Molina: On the fence, putting one Wisconsin county at risk
Molina is another health insurer that is not a household name; before Obamacare, most of its business was in helping states run Medicaid programs. Like Centene, it has also found a strong foothold in the health law’s new marketplaces. Molina reported covering 568,000 Obamacare enrollees by late 2016.
Molina is a big Obamacare health plan — and arguably the most vocal about the possibility of quitting. Former chief executive Mario Molina sent Congress a letter in late April saying that the company would “not participate in the 2018 marketplace” if the government does not fund the law’s cost-sharing reduction subsidies.

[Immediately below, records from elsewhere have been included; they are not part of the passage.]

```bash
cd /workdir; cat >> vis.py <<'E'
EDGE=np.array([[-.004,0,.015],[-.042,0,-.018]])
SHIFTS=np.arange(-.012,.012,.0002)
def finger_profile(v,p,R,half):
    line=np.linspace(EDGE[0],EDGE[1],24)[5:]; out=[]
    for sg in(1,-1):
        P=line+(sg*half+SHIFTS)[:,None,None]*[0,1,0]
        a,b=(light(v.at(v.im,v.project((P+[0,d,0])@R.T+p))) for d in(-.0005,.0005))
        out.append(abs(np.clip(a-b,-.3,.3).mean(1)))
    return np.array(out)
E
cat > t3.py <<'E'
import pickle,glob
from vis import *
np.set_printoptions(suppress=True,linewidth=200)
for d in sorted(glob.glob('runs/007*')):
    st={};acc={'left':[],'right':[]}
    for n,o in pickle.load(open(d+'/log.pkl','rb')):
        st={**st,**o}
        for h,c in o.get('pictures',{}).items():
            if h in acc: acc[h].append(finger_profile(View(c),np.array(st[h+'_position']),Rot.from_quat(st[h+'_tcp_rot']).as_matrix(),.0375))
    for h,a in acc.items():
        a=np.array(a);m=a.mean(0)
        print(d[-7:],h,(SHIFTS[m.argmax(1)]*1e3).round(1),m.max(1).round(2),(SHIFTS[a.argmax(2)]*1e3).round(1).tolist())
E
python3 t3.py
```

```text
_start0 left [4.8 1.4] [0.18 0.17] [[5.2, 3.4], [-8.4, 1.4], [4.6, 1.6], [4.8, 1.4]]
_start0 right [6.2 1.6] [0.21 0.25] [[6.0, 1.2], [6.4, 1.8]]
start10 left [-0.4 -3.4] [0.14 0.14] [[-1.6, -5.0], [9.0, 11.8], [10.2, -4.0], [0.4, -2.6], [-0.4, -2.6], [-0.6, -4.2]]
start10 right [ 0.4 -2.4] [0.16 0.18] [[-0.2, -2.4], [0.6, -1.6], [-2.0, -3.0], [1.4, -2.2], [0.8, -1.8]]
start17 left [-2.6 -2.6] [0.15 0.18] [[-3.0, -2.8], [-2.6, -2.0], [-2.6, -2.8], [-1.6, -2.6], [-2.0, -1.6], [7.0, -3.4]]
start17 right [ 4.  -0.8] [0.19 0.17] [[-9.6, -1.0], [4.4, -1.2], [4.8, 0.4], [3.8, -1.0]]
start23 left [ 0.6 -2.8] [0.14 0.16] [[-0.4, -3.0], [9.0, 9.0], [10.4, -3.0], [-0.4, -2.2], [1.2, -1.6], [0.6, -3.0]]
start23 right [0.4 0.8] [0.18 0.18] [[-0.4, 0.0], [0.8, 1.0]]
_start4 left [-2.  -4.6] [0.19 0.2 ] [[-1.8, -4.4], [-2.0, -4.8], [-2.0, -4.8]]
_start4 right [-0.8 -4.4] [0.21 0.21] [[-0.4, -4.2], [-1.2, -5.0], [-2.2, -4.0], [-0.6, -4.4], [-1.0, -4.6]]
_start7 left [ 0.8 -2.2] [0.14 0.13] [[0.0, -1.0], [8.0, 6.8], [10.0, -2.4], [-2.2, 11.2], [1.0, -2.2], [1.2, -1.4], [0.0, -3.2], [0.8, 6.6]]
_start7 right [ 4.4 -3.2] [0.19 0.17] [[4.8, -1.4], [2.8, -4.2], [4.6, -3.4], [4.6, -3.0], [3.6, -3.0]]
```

Those subsidies did not get appropriated in this year’s budget bill, and Trump continues to waffle on whether he will make those payments, putting Molina’s participation at risk.
Molina currently sells coverage in 139 counties across the country. Most of those places have other insurance plans, too. There is actually just one county in the country that would have zero options if Molina quit: Menominee County, Wisconsin.
Molina is at the moment a bit a a wild card. It did send that strongly-worded letter to Congress — but then, a few weeks later, its chief executive Mario Molina was abruptly fired from his job leading the company, which had been founded by his father. So its hard to know what will happen with Molina’s future, in the marketplaces or otherwise.
There aren’t a lot of back-up options to deal with zero-insurer counties
The Affordable Care Act depends on insurance plans volunteering to sell coverage on marketplaces. It doesn’t have a strong back-up plan if there are certain areas where no health insurer comes forward.
“If there were any [backup plans], nobody told us about it,” says Kevin Counihan, who served as chief executive of Healthcare.gov under Obama. “I sure wish there were some.”
Counihan and his team ended up spending two months last summer crisscrossing the country, checking in with health insurers and regulators to ensure all 3,007 counties would have at least one option. And this wasn’t easy; insurers did not warm to the marketplaces as the law’s drafters and boosters had expected.
The administration was able to ensure, during the four years of Obamacare’s coverage expansion, that no county’s marketplace ended up with bare shelves.
President Trump has given little reassurance to health plans that might be on the fence about entering Tennessee or other markets. His administration has waffled on whether it will continue funding key Obamacare payments. He has said he expects the marketplaces to “explode” on their own.
“Insurers are fleeing the marketplace because Obamacare is fundamentally flawed,” Health and Human Services spokesperson Alleigh Marré said in a statement. “As more Americans are presented with higher healthcare costs and fewer options for coverage, repealing and replacing the law remains the best option. Administrative action alone cannot fix the problems Obamacare created.”
Correction: An early version of this article did not include the plans that Anthem sells in Missouri. This has now been fixed.